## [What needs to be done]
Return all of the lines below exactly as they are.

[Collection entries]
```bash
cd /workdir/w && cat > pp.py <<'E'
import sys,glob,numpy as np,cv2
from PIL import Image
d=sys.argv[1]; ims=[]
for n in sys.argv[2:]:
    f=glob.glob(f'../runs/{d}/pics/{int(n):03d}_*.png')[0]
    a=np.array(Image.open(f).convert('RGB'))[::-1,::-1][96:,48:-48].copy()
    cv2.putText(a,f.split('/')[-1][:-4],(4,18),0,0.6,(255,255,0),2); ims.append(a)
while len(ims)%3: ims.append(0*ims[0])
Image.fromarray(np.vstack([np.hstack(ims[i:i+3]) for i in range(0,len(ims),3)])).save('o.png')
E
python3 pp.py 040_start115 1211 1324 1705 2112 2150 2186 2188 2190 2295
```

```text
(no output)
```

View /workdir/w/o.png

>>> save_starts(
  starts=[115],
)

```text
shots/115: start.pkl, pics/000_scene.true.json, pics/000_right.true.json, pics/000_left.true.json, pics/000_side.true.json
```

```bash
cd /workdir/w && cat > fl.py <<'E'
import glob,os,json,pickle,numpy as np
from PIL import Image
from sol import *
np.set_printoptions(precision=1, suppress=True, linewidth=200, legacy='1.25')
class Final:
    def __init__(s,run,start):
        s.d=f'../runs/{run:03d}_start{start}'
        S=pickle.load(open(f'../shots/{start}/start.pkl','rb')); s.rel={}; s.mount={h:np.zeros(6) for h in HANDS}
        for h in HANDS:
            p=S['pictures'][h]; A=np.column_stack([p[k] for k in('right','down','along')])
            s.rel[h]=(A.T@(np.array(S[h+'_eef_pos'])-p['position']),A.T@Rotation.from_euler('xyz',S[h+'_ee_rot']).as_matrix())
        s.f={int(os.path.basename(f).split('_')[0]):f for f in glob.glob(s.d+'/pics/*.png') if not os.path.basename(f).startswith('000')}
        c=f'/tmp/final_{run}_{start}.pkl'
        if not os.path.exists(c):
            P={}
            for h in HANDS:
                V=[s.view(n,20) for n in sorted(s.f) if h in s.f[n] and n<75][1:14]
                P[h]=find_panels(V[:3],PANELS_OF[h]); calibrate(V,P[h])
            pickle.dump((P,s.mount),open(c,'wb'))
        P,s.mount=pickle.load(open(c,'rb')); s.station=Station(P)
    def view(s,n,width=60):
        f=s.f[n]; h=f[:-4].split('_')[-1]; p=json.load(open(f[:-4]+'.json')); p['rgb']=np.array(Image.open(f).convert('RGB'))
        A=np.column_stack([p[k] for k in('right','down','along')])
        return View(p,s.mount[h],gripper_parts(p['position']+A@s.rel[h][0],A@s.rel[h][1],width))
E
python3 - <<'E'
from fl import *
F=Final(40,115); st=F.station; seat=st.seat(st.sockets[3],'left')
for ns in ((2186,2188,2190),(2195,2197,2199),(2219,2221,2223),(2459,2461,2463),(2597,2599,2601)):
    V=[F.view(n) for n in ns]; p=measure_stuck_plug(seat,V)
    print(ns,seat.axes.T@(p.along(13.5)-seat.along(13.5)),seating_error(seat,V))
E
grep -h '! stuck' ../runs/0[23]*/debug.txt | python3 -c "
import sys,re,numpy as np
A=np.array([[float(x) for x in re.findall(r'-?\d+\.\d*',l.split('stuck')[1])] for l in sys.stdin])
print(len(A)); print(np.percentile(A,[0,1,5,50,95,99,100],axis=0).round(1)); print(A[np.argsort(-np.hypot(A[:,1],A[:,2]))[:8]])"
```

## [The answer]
```bash
cd /workdir/w && cat > pp.py <<'E'
import sys,glob,numpy as np,cv2
from PIL import Image
d=sys.argv[1]; ims=[]
for n in sys.argv[2:]:
    f=glob.glob(f'../runs/{d}/pics/{int(n):03d}_*.png')[0]
    a=np.array(Image.open(f).convert('RGB'))[::-1,::-1][96:,48:-48].copy()
    cv2.putText(a,f.split('/')[-1][:-4],(4,18),0,0.6,(255,255,0),2); ims.append(a)
while len(ims)%3: ims.append(0*ims[0])
Image.fromarray(np.vstack([np.hstack(ims[i:i+3]) for i in range(0,len(ims),3)])).save('o.png')
E
python3 pp.py 040_start115 1211 1324 1705 2112 2150 2186 2188 2190 2295
```

```text
(no output)
```

View /workdir/w/o.png

>>> save_starts(
  starts=[115],
)

```text
shots/115: start.pkl, pics/000_scene.true.json, pics/000_right.true.json, pics/000_left.true.json, pics/000_side.true.json
```

```bash
cd /workdir/w && cat > fl.py <<'E'
import glob,os,json,pickle,numpy as np
from PIL import Image
from sol import *
np.set_printoptions(precision=1, suppress=True, linewidth=200, legacy='1.25')
class Final:
    def __init__(s,run,start):
        s.d=f'../runs/{run:03d}_start{start}'
        S=pickle.load(open(f'../shots/{start}/start.pkl','rb')); s.rel={}; s.mount={h:np.zeros(6) for h in HANDS}
        for h in HANDS:
            p=S['pictures'][h]; A=np.column_stack([p[k] for k in('right','down','along')])
            s.rel[h]=(A.T@(np.array(S[h+'_eef_pos'])-p['position']),A.T@Rotation.from_euler('xyz',S[h+'_ee_rot']).as_matrix())
        s.f={int(os.path.basename(f).split('_')[0]):f for f in glob.glob(s.d+'/pics/*.png') if not os.path.basename(f).startswith('000')}
        c=f'/tmp/final_{run}_{start}.pkl'
        if not os.path.exists(c):
            P={}
            for h in HANDS:
                V=[s.view(n,20) for n in sorted(s.f) if h in s.f[n] and n<75][1:14]
                P[h]=find_panels(V[:3],PANELS_OF[h]); calibrate(V,P[h])
            pickle.dump((P,s.mount),open(c,'wb'))
        P,s.mount=pickle.load(open(c,'rb')); s.station=Station(P)
    def view(s,n,width=60):
        f=s.f[n]; h=f[:-4].split('_')[-1]; p=json.load(open(f[:-4]+'.json')); p['rgb']=np.array(Image.open(f).convert('RGB'))
        A=np.column_stack([p[k] for k in('right','down','along')])
        return View(p,s.mount[h],gripper_parts(p['position']+A@s.rel[h][0],A@s.rel[h][1],width))
E
python3 - <<'E'
from fl import *
F=Final(40,115); st=F.station; seat=st.seat(st.sockets[3],'left')
for ns in ((2186,2188,2190),(2195,2197,2199),(2219,2221,2223),(2459,2461,2463),(2597,2599,2601)):
    V=[F.view(n) for n in ns]; p=measure_stuck_plug(seat,V)
    print(ns,seat.axes.T@(p.along(13.5)-seat.along(13.5)),seating_error(seat,V))
E
grep -h '! stuck' ../runs/0[23]*/debug.txt | python3 -c "
import sys,re,numpy as np
A=np.array([[float(x) for x in re.findall(r'-?\d+\.\d*',l.split('stuck')[1])] for l in sys.stdin])
print(len(A)); print(np.percentile(A,[0,1,5,50,95,99,100],axis=0).round(1)); print(A[np.argsort(-np.hypot(A[:,1],A[:,2]))[:8]])"
```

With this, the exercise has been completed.